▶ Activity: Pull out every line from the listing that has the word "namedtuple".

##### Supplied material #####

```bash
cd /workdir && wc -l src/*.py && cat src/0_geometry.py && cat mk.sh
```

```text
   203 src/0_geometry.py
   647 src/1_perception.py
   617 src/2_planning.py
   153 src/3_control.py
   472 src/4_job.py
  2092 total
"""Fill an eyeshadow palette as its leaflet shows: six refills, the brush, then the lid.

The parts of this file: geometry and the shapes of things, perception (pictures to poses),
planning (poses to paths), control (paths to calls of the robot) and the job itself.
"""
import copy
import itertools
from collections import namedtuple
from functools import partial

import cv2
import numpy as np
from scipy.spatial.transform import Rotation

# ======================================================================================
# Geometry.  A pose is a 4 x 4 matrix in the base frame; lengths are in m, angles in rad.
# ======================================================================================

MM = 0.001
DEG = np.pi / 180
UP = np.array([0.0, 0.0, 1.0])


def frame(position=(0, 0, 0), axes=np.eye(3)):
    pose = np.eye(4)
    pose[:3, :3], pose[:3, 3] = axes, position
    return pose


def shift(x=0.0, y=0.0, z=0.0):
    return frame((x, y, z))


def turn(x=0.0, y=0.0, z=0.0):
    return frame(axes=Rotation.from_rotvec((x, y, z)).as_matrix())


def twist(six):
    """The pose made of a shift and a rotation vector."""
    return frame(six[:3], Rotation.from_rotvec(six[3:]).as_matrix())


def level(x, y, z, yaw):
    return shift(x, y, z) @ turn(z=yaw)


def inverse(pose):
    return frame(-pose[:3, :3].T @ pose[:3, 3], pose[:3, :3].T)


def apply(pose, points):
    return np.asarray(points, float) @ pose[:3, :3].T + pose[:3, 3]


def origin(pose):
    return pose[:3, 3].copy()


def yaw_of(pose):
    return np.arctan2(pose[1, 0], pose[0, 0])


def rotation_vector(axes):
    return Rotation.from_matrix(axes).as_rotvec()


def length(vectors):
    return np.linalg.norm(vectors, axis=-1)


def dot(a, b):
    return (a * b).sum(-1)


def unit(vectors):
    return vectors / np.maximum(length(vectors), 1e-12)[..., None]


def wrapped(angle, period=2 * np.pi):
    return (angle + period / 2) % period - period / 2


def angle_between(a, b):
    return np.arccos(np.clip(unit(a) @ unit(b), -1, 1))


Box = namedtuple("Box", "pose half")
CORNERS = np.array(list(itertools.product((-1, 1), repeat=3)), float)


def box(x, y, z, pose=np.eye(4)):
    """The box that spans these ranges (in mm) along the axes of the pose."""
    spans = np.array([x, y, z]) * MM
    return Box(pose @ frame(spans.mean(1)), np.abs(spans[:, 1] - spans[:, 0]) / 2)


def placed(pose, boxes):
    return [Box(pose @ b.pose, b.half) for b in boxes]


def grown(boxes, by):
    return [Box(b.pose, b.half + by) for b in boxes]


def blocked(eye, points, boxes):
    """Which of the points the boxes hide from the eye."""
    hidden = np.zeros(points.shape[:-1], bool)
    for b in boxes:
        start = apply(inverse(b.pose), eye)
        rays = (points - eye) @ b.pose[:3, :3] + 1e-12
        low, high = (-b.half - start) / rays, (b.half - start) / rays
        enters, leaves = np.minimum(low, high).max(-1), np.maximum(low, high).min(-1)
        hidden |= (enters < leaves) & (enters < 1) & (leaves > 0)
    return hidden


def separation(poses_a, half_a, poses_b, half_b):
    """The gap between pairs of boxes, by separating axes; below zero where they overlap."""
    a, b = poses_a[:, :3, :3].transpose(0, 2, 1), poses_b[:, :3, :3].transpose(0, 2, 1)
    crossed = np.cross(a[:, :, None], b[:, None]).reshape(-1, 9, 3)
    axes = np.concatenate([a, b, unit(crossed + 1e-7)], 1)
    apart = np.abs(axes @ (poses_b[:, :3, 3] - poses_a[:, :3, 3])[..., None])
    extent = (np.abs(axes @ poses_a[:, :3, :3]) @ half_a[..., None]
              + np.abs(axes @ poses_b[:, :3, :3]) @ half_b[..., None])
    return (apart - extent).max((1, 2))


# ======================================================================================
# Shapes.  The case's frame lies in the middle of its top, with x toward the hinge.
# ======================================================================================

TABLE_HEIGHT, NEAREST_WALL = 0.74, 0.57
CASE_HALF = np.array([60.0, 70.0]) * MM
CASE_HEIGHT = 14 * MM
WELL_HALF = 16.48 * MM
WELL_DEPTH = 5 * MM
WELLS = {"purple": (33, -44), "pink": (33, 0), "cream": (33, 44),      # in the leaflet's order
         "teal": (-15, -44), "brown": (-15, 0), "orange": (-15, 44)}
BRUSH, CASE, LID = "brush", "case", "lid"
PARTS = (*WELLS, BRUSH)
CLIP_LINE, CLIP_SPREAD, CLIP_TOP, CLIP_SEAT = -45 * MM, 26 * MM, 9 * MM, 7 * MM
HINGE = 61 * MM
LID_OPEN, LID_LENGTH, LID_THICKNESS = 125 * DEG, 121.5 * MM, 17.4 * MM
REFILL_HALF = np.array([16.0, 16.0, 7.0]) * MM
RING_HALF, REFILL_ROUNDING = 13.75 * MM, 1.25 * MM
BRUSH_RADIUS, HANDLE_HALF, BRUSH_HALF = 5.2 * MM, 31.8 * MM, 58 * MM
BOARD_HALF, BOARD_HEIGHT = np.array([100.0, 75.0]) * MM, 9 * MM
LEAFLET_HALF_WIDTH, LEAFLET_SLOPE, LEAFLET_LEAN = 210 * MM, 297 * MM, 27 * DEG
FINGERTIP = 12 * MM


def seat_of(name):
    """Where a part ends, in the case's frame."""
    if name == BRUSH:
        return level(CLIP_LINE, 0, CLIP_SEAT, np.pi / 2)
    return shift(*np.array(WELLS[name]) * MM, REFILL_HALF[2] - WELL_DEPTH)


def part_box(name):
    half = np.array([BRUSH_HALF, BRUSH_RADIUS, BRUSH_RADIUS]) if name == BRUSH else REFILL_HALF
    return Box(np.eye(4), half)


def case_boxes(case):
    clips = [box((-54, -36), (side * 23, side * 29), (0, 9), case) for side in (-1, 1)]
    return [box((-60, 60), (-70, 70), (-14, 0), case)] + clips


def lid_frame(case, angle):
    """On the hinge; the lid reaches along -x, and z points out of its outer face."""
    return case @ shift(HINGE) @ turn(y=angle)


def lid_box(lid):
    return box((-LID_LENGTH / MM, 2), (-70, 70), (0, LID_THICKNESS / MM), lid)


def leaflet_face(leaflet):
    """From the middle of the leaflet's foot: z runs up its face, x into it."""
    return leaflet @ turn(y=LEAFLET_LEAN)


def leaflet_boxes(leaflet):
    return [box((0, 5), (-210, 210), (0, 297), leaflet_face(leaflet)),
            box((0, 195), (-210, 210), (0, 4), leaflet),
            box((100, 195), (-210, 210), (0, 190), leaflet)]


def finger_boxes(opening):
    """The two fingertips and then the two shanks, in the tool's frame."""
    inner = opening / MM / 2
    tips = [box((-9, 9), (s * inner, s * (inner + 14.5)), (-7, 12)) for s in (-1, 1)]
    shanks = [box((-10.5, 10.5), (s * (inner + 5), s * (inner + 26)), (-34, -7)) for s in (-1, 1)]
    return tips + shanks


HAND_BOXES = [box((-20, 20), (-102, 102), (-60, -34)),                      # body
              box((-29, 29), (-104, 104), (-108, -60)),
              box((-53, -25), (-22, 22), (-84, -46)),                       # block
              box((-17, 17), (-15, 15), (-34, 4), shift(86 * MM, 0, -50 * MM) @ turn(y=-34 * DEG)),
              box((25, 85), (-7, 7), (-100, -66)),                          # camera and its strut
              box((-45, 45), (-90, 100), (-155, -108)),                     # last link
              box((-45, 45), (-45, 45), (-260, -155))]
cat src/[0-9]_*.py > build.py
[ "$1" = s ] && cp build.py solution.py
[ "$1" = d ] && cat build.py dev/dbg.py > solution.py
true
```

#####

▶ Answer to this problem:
from collections import namedtuple
Box = namedtuple("Box", "pose half")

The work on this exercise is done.